R100 Dir. Hitoshi Matsumoto

[Drafthouse Films; 2014]

Styles: S&M gonzo comedy
Others: The Game, Audition, Secretary, Kung Fu Hustle,

You are what you love, not what loves you. —Adaptation

That quote, whimsical and inspirational as it may be, echoed throughout my head while watching Hitoshi Matsumoto’s R100, a gonzo S&M comedy that’s propelled by humiliation, beatings, and other para-sexual acts. It’s hard to say exactly what Matsumoto’s film is about, as the director engages in multiple tactics to both underline and undermine his own points. He breaks the fourth wall, he makes audiences understand the pleasures of submissiveness only to show them lead to ruin, and he provokes laughter and then pity within the same scene. The countless possible readings of this film all depend on what audiences bring in with them, but the one that resonates strongest is the freedom found through submission. Whether it’s submitting to the whims of a dominatrix, to letting a loved one go, or to the insane machinations of an unhinged filmmaker, submission offers an escape for the willing. If you are what you love, then Matsumoto is a man defined by testing boundaries while trying to say something about modern Japanese society.

Takafumi Katayama (Nao Ômori) is an ordinary salesperson at a furniture store that spends most of his time working and taking care of his son, Arashi, while his wife [spoiler alert, but you like the pain don’t you?] remains in a persistent vegetative state. He seeks out Bondage, a multi-national organization that specializes in dispatching dominatrices with a rather unusual premise. Clients sign a one-year contract, and dominatrixes will show up randomly or at an arranged meeting and mistreat the client — who must remain submissive at all times — in unique and bizarre ways. The clients are not allowed to cancel the contract mid-term and in term find new ways to be humiliated and punished that helps them reach a euphoric rush that no other experience offers.

Katayama is soon exposed to all sorts of specialists, each dubbed Queen: the Queen of Voices, the Queen of Gobbling, and, in perhaps the film’s most memorable scene, the Queen of Spitting. But as he is enjoying these increasingly daring and bizarre humiliations, the Bondage club begins to encroach further and further into his everyday life in ways that make him truly uncomfortable. Thus he tries to escape only to be met with renewed resistance from these Queens of Pain. While this is all going on, the film occasionally cuts back to a review board watching the film as we are watching it, trying to figure out how to rate the movie.

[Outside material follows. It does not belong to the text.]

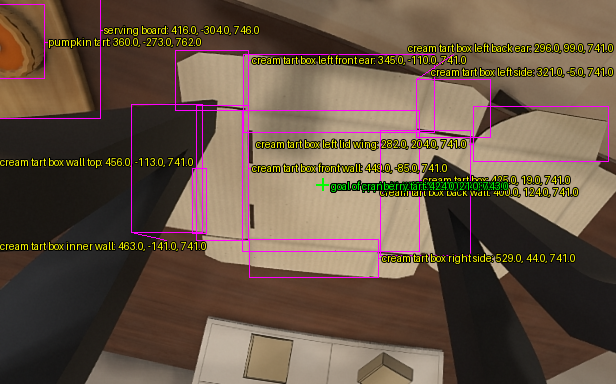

The director is shown as an ancient man who set out to make a film that would only make sense to people that are 100 years old. (In Japan, R-ratings are followed by the age appropriate for the people to see them, such as R15 and R18; hence the title.)

Katayama’s story isn’t one of a man who learns to assert himself (though he does that a bit, too), nor is it a put-upon man who sublimates a life of hardship into sensual ecstasy (though he does that, too). Instead it’s a man who finds the greatest happiness and joy by giving himself totally over to the whims of another, but still tries to compartmentalize that from the rest of his world. Despite the sexual and emotional fulfillment the sessions provide him, Katayama remains ashamed of his desires, and wants them far away from his family. One scene is a long tracking shot of Katayama entering his house and walking through the darkened rooms to check on his son and reflect on his day before the light switches on and it cuts over to a particular abusive Queen laughing at him and prepared to start a session.

But is our protagonist wrong to compartmentalize? Once Arashi is strung up and gagged, the audience isn’t sure exactly what side we should be on or how to react. Much of the film has comic sequences, and the fourth-wall breaking ratings board voices the befuddlement, but then there are troubling moments that simply occur without commentary on or indication of their emotional intent. It’s hard to figure out just what Matsumoto is saying; that’s the intent. Though none are especially transgressive for anyone with an Internet connection and any knowledge of the kink scene, these encounters are presented as outlets for Katayama, for comedy, and for learning new levels of what one is willing to submit to.

We post “similar films” along with these reviews, but those named above aren’t really like R100. Matsumoto has created a unique work that defies genre, expectation, and various levels of taste. But in doing so, he’s made a brash new film that asks audiences to simply submit to the experience, to see the possibilities in life and the ways we each submit to various indignities throughout it. There’s beauty in our humiliations, things to be gained from our defeats, and joy from giving up entirely. Perhaps that is what can be learned from a century of living, or from a few intense BDSM sessions. Instead of bracing and trying to define what’s happening, perhaps we take the beating and find pleasure. Or maybe the film is just an excuse to watch a heavyset girl in bondage gear dance while spitting food onto a dude trussed up like a steer at a rodeo. Hard to say, really.